After the war, he settled in New York and began a literary career. In 1920 he published What Bluff Dreams Are Made Of, where secret service agent Aurelius Smith first appears. From the second novel of the series, The Black Magician (1925), Smith became a New York criminologist who, like Sherlock Holmes, a character Scott idolized, received clients in his apartment. In 1935, the popular success of the series gave rise to a radio drama whose scripts were for the most part drafted by Scott himself.

In 1933, Scott wrote the first two novels in the pulp magazine series called The Spider. The series was continued by another author, Norvell Page who wrote under the pseudonym Grant Stockbridge. In 1938, Columbia Pictures made a 15-chapter serial entitled The Spider's Web based on the character, followed in 1941 by The Spider Returns. Scott was also interested in paranormal psychic phenomena and published several articles on the subject.

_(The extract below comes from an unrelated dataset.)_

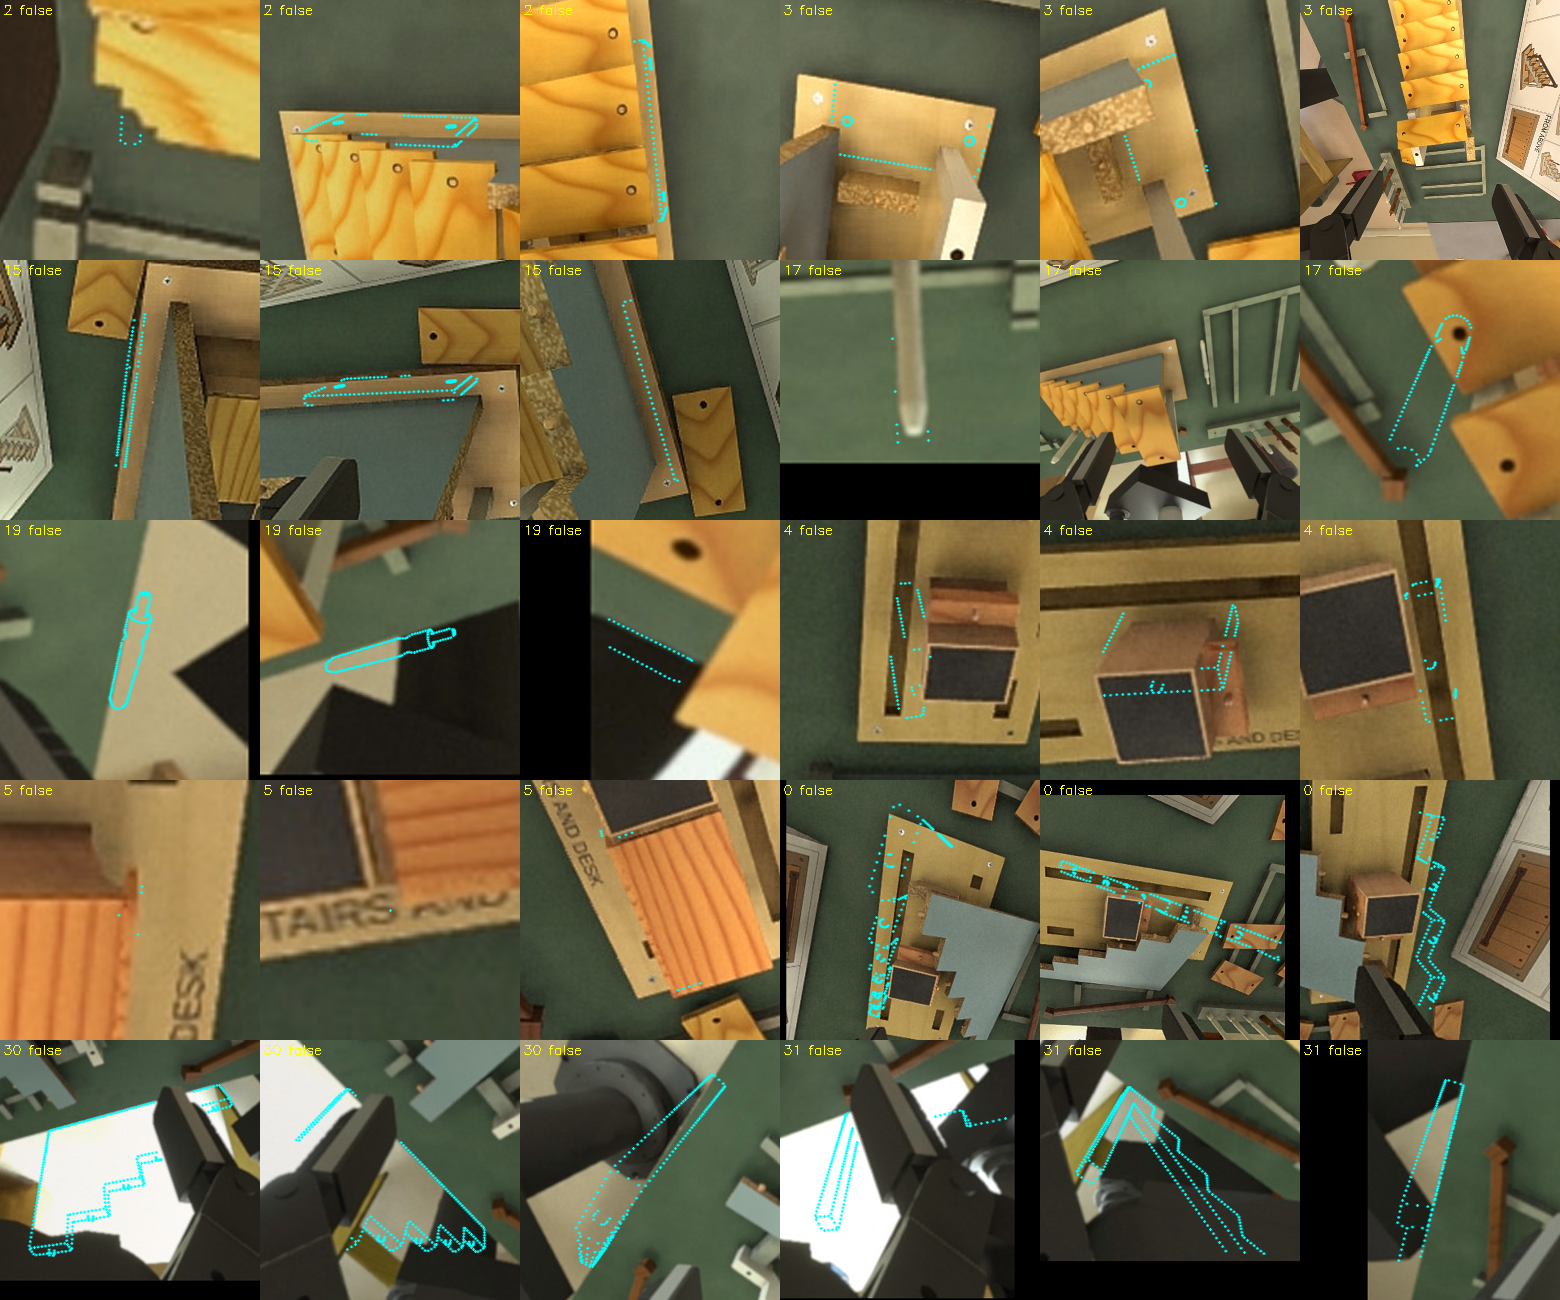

In 1907, he married Leslie Grant. They had one son born on May 23, 1909, in Columbo, Ceylon, who bore the same name as him. His son was nicknamed "Robert" to distinguish him from R.T.M., and he worked at Popular Publications as an assistant editor and published a handful of short stories himself. (Popular Publications was where The Spider comic series was published.) He collaborated with his father in the writing of the first two novels in the pulp series. Scott's son became a soldier during the Second World War and was killed in an accident in Germany on August 28, 1945, shortly after the war ended.

After his son's death, R.T.M. returned to writing but had little success. He died in New York in 1966, at the age of 83. In 2001, to mark the centenary of his entrance into RMC, the Massey library in Kingston, Ontario, established a special collection of his books in acknowledgement of his lifelong affection for RMC.

==Works==
===Novels and Short Stories===
Source:

- Such Bluff As Dreams Are Made Of, (1920)
- Into The East, (1920)
- The Trap, (1922)
- Through The Ether, (1922)
- The Killer, (1923)
- The Emerald Coffin, (1923)
- Nimba, The Cave Girl, (1923)
- Secret Service Smith, (1923)
- Hanuman, The Monkey God, (1924)
- Underground, (1924)
- The Black Magician, (1925)
- The Crushed Pearl, (1926)
- Peter's Tower, (1927)
- The Sealed Flask, (1927)
- 3 Collar Buttons, (1927)
- Ann's Crime, (1927)
- Aurelius Smith, Detective, (1927)
- His Last Shot, (1928)
- Senga Of The Club Hibou, (1929)
- Bombay Duck, (1929)
- The Mad Monk, (1931)
- Women Loathed Her, (1932)
- The Spider Strikes, (1933)
- The Wheel of Death, (1933)
- Murder Stalks The Mayor, (1936)
- Levitation In Full Light, (1939)
- The Agony Column Murders, (1946)
- The Nameless Ones, (1947)

=== Articles on paranormal phenomena ===
- Is Roosevelt Psychic?, (1938)
- Unseen Forces Slaughter Mankind, (1938)
- Psychic Terms You Ought to Know, (1939)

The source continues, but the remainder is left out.